Disseminated intravascular coagulation and renal involvement (tubule necrosis) have been commonly described.
Arthritis is uncommon but can be caused by strains not carrying the tox gene
The mortality rate is around 5-10%. It can be much higher (around 20%) in children under five years old and the elderly.
Diagnosis
Diagnosis is usually made by culturing swabs from the oropharynx and (if applicable) cutaneous lesions. The microbiological laboratory should be notified if diphtheria is suspected, as specific culture mediums are needed. The presence of the toxin can be proven with a modified Elek agar immunoprecipitation technique, but this testing is not available in all laboratories. Polymerase chain reaction (PCR) is used to identify the bacterial species and/or confirm the presence of the tox gene.
Treatment should be commenced when diphtheria is suspected based on clinical features (such as the presence of a pseudomembrane). Do not wait until microbiological confirmation, which may take days. Early recognition and treatment are essential to prevent complications.
Treatment
Prevention is the best treatment: vaccination is very effective against diphtheria. The vaccine is a toxoid vaccine containing an inactivated toxin. The vaccination has few side effects, and it is usually given as part of a combination vaccine. It is important to know that vaccination does not decrease the carriage of C. diphtheriae.
Treatment should be given in specialised centres, and many children need to be admitted to the PICU.
The main therapy is a single dose equine-derived antitoxin that neutralises circulating toxin and prevents its sequelae. If given promptly, it can significantly reduce mortality. Some patients can be hypersensitive to equine-derived antitoxins. The antitoxin may have no effect if there is only cutaneous involvement.
Antibiotics are also needed. They decrease toxin production and prevent transmission. They also can eradicate the carriage of the bacterium. A course of erythromycin or penicillin is recommended and is usually started intravenously and given for 14 days.
Further treatment is generally supportive. Respiratory tract obstruction may require intubation and mechanical ventilation. Sometimes, a tracheotomy is performed to preserve the airway.
Patients should be isolated; the United States CDC recommends this until cultures return negative, while other centres recommend shorter periods of isolation.
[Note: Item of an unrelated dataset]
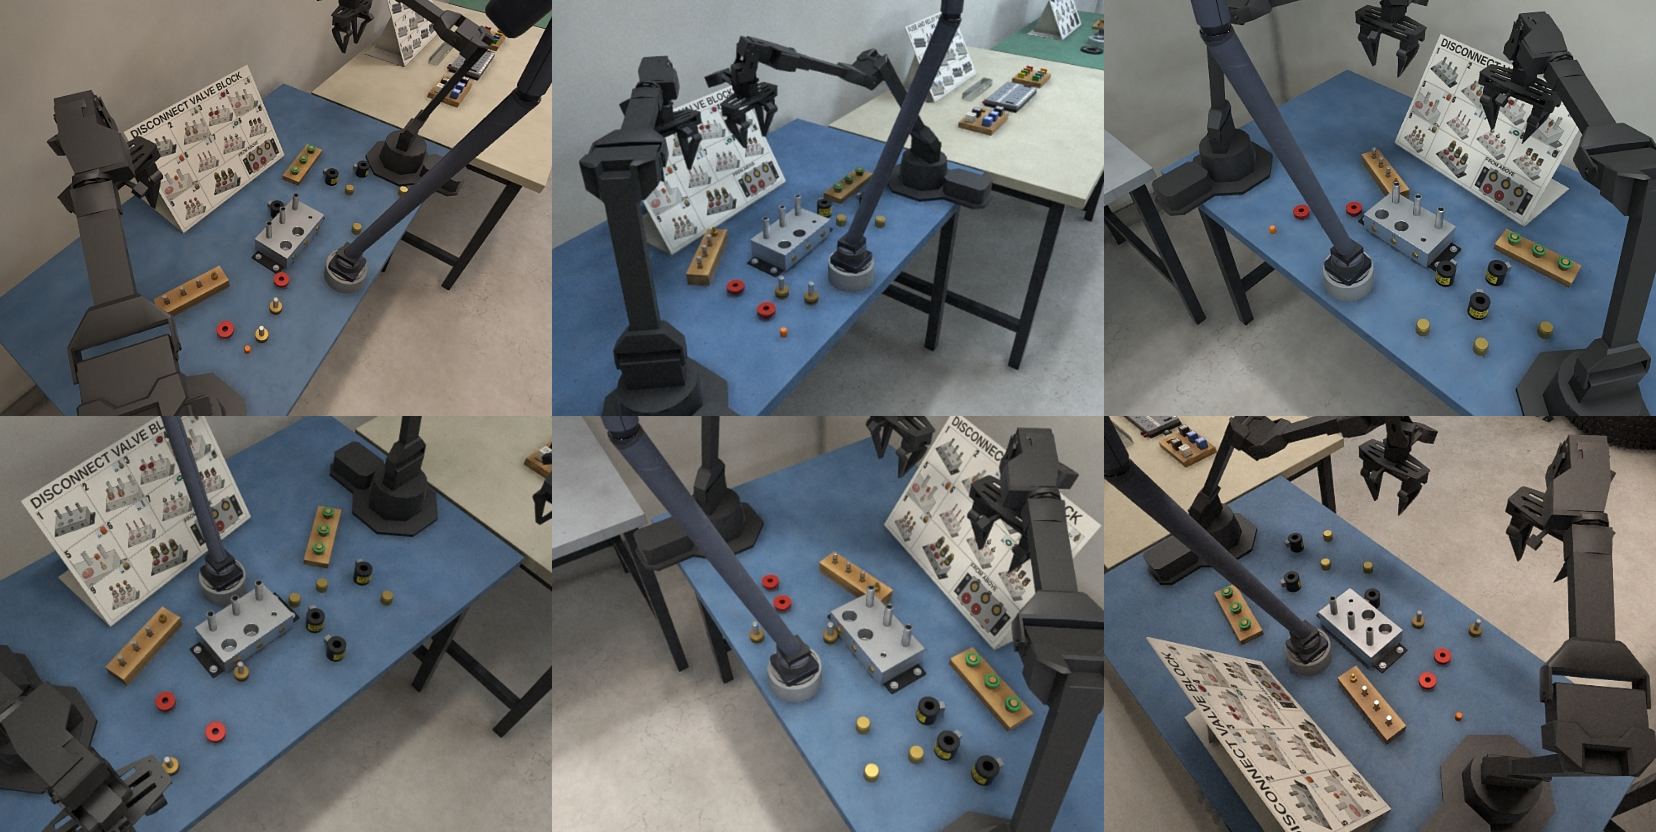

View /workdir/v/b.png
Antibiotics and booster vaccination can also be used as post-exposure prophylaxis.
Selected References
Byard RW. Diphtheria – ‘the strangling angel’ of children. J Forensic Leg Med 2013;20:65-8.
Hadfield TL et al. The pathology of diphtheria. J Inf Dis 2000;181:S116-20.
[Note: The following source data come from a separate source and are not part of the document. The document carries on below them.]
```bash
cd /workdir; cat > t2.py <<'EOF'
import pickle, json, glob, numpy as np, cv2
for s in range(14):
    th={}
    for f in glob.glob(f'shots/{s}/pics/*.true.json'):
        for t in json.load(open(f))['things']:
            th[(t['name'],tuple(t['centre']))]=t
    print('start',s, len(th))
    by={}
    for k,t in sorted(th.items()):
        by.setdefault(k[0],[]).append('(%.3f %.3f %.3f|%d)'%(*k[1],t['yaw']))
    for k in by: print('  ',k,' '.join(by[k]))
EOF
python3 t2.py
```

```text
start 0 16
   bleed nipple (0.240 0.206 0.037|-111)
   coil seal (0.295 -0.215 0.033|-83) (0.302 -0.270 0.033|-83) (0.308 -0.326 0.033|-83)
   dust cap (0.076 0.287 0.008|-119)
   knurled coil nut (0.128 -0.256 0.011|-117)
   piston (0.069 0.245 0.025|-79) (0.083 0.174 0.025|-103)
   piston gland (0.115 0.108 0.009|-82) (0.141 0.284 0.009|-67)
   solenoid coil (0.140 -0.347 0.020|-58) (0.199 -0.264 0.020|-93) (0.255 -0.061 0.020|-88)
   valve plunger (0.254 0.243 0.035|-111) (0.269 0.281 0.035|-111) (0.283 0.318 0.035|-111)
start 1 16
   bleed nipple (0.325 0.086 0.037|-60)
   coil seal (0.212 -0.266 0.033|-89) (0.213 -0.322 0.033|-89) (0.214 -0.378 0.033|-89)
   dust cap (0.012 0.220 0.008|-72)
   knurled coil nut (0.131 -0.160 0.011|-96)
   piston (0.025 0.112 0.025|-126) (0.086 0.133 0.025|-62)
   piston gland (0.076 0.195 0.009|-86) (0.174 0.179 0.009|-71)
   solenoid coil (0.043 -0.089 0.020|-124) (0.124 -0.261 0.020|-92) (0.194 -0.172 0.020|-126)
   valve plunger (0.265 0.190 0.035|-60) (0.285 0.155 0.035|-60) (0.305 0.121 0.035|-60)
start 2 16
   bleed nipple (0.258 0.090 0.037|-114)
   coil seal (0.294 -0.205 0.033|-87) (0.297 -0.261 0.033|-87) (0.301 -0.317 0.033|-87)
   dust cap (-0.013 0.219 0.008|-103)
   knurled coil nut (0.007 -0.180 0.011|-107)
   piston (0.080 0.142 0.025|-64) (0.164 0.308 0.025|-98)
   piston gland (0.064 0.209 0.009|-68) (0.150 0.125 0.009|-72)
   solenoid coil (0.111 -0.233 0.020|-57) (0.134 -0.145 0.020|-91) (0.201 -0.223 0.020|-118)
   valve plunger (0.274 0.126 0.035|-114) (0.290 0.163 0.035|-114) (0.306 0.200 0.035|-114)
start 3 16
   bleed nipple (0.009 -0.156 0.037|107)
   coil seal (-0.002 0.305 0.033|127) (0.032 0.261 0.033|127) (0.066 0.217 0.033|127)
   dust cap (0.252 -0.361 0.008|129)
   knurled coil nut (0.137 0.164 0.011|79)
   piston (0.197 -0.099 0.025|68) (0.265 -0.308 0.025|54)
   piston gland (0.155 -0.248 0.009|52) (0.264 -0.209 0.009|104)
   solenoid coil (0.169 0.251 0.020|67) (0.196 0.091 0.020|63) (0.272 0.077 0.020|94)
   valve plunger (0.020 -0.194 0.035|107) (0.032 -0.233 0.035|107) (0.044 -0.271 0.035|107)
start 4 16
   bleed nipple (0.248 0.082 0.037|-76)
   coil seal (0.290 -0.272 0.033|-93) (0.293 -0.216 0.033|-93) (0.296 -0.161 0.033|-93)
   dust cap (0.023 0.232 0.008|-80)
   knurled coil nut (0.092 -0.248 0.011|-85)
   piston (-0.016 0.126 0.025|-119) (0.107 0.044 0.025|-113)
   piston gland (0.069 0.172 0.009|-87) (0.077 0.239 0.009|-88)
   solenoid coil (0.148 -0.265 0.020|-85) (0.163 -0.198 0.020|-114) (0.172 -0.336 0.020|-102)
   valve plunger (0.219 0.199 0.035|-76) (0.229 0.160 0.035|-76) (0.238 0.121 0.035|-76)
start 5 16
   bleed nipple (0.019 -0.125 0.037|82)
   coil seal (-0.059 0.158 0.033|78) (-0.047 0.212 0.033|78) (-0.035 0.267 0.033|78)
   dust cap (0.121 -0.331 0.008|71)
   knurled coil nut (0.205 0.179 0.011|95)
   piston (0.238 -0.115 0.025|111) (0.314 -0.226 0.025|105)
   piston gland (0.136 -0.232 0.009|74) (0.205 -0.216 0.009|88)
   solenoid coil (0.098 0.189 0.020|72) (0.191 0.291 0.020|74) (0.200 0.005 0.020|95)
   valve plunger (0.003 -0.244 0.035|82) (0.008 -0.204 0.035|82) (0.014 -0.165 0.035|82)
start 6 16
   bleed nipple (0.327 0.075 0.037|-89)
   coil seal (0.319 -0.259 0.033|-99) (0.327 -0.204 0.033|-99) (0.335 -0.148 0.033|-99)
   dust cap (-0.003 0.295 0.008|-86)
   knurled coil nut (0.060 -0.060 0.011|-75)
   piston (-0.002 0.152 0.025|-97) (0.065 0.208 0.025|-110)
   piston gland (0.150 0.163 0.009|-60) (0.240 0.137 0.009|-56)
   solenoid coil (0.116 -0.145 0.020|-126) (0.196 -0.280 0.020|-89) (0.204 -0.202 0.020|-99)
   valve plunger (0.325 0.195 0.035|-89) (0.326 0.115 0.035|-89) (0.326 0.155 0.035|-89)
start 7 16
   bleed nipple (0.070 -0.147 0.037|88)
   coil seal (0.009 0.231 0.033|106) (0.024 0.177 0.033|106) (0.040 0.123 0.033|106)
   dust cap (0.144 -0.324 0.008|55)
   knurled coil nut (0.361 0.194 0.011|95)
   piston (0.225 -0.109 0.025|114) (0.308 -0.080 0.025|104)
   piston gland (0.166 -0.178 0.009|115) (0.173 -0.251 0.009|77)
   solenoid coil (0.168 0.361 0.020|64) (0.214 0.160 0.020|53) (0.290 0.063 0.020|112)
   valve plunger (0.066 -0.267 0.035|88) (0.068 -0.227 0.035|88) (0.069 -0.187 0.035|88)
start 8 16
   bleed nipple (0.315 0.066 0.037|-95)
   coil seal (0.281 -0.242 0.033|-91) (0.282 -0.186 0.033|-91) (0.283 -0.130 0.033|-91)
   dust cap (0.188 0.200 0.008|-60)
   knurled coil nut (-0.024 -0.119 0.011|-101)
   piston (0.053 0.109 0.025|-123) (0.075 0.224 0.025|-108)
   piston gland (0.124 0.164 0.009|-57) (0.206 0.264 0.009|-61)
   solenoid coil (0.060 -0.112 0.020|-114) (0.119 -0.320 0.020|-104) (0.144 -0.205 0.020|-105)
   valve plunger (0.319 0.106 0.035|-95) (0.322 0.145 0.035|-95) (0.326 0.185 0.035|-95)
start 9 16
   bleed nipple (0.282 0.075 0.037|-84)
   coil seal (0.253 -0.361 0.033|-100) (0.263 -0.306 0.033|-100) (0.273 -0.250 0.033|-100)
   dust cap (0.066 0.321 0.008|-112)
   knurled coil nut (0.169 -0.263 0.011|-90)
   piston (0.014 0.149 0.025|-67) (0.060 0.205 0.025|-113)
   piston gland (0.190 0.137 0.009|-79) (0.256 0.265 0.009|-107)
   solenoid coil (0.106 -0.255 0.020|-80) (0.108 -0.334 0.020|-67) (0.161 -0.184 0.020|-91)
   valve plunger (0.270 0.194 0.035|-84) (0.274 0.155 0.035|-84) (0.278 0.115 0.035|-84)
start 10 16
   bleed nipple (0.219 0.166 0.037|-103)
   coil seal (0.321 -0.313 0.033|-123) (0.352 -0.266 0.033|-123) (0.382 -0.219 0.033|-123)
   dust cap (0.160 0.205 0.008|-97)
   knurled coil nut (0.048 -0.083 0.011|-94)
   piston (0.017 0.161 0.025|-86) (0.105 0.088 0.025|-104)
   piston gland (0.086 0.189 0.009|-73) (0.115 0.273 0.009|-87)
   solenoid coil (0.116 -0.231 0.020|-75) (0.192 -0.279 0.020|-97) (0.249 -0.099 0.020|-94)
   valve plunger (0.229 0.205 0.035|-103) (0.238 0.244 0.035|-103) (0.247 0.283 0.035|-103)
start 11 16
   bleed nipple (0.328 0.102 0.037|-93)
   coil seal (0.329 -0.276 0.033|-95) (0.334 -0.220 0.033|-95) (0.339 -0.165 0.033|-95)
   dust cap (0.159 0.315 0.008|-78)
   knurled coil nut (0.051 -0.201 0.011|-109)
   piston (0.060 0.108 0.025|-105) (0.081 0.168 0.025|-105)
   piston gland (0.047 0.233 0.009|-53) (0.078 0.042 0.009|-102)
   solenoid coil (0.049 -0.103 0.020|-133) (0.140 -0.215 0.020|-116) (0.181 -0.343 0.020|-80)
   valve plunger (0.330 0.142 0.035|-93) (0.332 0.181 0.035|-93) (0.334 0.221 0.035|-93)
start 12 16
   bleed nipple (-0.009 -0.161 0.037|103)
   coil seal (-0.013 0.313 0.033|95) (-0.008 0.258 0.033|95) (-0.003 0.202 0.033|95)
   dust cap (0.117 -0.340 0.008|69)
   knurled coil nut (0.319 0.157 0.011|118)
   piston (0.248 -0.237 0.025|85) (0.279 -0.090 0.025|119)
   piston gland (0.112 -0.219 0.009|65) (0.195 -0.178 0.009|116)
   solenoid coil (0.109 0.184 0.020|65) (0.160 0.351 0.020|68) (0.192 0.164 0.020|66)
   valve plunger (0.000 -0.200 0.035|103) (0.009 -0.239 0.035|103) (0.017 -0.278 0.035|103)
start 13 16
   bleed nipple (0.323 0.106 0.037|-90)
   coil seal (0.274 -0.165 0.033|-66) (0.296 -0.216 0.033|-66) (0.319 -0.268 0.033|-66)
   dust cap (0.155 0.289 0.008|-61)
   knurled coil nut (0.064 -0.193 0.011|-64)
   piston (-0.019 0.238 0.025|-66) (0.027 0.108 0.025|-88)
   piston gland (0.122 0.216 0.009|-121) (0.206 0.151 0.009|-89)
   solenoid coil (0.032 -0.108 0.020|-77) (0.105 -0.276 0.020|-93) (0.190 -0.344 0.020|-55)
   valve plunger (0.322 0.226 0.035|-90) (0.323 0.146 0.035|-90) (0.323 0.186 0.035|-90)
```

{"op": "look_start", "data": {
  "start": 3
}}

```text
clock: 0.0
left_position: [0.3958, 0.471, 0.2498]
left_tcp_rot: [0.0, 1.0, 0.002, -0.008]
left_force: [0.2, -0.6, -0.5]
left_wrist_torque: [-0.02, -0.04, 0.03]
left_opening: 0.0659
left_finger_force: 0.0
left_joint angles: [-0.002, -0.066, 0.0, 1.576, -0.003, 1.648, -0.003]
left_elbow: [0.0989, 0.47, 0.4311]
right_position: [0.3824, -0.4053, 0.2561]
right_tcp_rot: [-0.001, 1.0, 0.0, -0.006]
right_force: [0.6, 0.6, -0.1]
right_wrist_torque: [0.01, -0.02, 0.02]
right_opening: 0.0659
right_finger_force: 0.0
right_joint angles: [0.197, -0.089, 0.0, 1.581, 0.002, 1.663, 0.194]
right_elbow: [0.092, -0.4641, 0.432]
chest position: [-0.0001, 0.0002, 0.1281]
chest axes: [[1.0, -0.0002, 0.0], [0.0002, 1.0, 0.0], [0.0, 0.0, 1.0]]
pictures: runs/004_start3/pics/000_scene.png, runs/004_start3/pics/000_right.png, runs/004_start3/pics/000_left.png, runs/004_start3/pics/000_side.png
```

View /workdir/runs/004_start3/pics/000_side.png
Hall E et al. (editors). Center for Disease Control and Prevention. Epidemiology and prevention of vaccine-preventable diseases. Edition 14. Washington, D.C.: Public Health Foundation, 2021.
Holmes RK. Biology and molecular epidemiology of diphtheria toxin and the tox gene. J Inf Dis 2000;181:S156-67.
Kliegman R (editor). Nelson textbook of pediatrics. Edition 21. Philadelphia, PA: Elsevier, 2020
Mammas IN and Spandidos DA. Paediatric virology in the Hippocratic corpus. Exp Ther Med 2016;12:541-9
The Guardian. Two children diagnosed with first cases of diphtheria of the throat in NSW this century. https://www.theguardian.com/australia-news/2022/jul/03/toddler-diagnosed-with-first-case-of-diphtheria-of-the-throat-in-nsw-in-a-century; accessed on 3 July 2022.
Truelove SA et al. Clinical and epidemiological aspects of diphtheria: a systematic review and pooled analysis. Clin Inf Dis 2020;71:89-97.